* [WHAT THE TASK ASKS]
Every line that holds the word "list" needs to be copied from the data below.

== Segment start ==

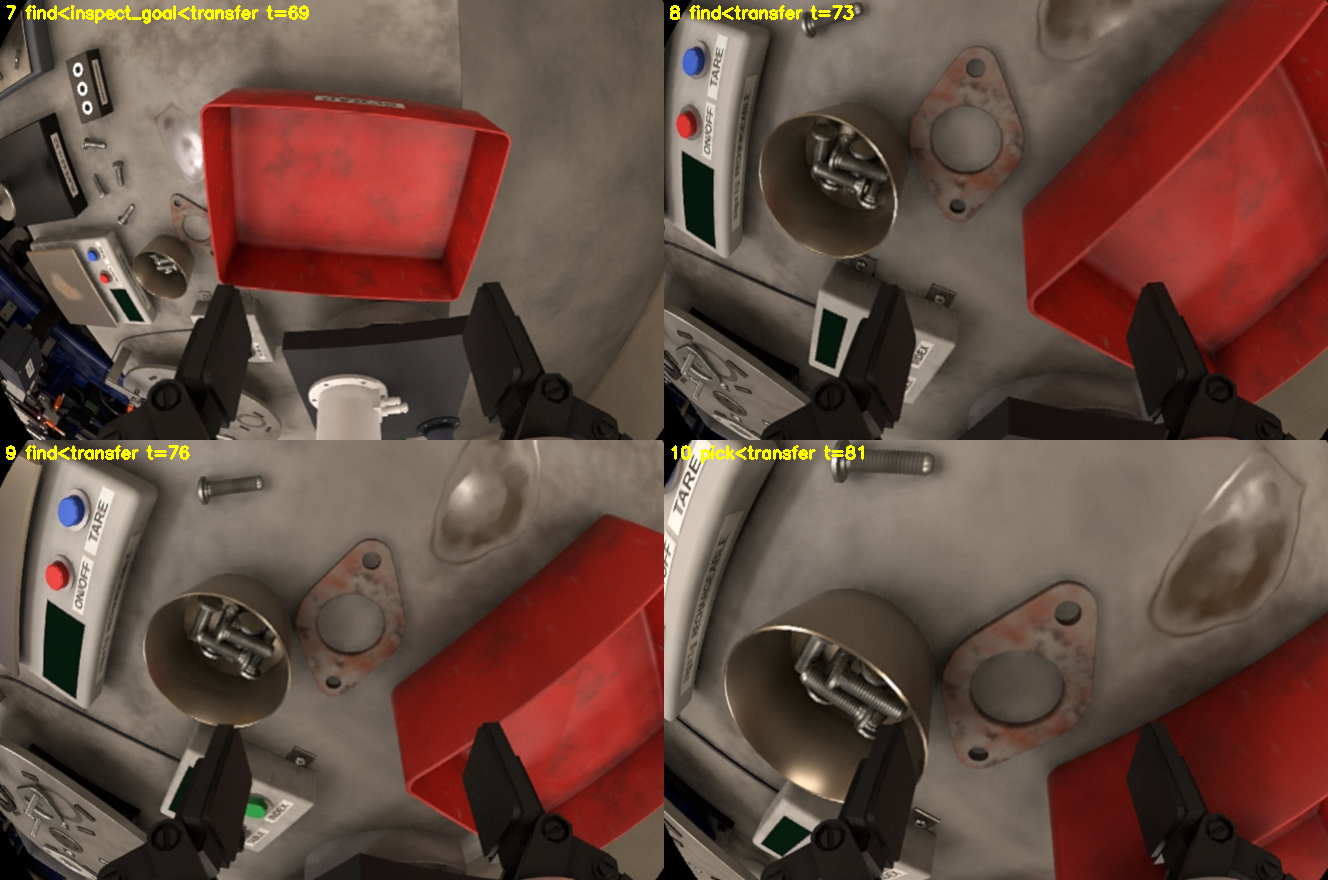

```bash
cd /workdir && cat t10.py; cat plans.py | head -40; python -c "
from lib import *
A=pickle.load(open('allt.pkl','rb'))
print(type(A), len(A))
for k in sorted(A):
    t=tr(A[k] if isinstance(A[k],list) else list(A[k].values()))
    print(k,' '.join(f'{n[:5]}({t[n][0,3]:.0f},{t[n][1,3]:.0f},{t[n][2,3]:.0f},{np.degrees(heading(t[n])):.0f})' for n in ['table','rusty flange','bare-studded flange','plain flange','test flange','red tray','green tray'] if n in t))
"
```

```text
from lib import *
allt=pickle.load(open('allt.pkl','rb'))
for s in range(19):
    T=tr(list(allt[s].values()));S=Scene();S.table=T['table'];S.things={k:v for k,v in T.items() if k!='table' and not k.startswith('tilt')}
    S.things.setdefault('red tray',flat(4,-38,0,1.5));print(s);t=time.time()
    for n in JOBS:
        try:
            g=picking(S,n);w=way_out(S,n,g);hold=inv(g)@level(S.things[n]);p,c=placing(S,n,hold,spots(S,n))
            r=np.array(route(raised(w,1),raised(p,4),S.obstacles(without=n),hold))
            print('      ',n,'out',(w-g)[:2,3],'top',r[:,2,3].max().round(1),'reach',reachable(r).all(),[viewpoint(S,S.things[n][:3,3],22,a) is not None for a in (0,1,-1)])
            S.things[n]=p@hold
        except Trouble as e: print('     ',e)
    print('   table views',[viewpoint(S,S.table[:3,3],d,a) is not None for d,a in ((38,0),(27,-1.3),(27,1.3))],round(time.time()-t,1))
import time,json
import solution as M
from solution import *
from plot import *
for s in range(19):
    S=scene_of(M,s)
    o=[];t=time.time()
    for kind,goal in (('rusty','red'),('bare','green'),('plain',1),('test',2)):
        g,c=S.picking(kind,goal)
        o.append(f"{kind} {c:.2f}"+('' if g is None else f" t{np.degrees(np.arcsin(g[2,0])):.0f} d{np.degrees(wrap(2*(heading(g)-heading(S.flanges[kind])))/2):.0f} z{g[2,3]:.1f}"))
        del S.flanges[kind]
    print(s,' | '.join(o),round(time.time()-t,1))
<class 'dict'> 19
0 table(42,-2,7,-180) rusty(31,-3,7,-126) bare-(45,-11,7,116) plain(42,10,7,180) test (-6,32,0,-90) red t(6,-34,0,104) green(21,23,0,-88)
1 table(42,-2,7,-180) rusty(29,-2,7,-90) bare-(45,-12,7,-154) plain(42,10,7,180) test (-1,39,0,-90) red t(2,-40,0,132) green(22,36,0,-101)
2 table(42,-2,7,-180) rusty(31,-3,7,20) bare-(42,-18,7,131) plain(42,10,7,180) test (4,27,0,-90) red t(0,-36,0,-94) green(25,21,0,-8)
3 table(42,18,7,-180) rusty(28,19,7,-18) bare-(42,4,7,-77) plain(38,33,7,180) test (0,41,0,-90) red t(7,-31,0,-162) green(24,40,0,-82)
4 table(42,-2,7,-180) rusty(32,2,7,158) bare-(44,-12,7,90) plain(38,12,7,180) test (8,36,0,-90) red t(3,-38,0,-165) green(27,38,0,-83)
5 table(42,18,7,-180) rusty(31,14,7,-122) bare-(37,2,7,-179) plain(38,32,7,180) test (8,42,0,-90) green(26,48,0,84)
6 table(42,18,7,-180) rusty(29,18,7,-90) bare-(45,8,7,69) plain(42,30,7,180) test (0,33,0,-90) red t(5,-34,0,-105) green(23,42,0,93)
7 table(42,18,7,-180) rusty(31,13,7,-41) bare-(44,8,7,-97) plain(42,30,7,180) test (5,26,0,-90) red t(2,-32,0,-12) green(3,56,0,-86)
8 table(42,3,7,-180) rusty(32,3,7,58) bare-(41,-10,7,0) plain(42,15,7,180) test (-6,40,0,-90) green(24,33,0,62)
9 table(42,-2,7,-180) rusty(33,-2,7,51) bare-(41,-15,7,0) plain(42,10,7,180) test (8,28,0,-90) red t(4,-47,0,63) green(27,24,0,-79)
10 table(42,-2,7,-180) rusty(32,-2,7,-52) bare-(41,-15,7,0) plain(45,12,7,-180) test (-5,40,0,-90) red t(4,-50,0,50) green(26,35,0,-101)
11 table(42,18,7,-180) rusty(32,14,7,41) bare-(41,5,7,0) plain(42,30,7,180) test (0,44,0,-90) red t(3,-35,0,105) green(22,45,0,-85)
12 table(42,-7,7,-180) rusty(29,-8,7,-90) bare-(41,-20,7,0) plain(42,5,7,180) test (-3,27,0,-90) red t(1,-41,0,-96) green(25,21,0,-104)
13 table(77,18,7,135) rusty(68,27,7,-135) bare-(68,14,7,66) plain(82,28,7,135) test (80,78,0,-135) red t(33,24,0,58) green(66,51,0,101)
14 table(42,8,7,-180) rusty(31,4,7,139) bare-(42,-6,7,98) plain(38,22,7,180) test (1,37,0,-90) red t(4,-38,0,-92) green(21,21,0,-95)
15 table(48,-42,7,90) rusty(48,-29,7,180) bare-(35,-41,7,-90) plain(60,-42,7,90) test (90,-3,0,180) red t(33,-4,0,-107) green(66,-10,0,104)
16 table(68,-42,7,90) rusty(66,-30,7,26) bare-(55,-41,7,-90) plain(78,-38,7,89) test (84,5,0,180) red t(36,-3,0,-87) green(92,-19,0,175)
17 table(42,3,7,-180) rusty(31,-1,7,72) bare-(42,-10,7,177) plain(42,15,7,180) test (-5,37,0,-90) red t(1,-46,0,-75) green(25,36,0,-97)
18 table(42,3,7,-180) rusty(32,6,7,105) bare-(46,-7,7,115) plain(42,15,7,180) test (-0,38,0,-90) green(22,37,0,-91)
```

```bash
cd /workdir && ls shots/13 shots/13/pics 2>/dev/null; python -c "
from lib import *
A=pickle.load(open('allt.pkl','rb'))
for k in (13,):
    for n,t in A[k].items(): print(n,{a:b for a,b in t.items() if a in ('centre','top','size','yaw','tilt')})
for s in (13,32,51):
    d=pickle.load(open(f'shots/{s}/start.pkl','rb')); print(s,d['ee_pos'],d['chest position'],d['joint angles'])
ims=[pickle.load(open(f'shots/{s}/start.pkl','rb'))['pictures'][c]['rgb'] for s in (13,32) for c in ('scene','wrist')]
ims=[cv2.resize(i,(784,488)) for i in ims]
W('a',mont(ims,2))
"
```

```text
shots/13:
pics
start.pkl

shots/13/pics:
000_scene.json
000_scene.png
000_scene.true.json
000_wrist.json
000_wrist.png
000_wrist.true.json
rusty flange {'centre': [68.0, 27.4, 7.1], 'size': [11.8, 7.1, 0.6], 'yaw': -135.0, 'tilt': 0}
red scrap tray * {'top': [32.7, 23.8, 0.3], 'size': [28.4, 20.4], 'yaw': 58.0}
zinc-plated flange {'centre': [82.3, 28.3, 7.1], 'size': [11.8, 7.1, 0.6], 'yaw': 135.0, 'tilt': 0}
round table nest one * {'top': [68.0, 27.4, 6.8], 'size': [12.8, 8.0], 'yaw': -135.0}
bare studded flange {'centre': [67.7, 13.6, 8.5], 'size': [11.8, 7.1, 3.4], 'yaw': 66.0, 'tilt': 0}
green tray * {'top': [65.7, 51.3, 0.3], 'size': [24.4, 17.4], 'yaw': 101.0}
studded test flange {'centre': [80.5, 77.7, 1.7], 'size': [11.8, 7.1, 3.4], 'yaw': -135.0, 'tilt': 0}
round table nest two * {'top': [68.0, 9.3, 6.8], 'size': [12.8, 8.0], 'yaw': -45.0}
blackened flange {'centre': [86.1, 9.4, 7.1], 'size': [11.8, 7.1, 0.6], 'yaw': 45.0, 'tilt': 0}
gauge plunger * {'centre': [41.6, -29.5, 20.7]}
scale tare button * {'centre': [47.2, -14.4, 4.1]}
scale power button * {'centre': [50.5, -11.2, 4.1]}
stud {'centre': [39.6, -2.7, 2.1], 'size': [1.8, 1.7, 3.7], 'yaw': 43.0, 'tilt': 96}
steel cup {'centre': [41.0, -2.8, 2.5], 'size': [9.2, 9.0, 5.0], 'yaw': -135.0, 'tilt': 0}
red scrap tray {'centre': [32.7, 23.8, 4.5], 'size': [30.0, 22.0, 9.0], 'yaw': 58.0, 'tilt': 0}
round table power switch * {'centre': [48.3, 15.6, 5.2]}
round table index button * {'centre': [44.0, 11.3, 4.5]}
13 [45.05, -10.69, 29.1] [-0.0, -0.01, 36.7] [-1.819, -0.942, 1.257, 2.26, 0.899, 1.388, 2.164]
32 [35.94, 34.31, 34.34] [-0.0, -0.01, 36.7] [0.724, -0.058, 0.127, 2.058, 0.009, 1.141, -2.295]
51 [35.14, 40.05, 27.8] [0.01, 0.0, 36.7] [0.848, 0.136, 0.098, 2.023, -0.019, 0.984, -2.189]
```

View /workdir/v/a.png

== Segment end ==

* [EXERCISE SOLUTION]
    t=tr(A[k] if isinstance(A[k],list) else list(A[k].values()))
    T=tr(list(allt[s].values()));S=Scene();S.table=T['table'];S.things={k:v for k,v in T.items() if k!='table' and not k.startswith('tilt')}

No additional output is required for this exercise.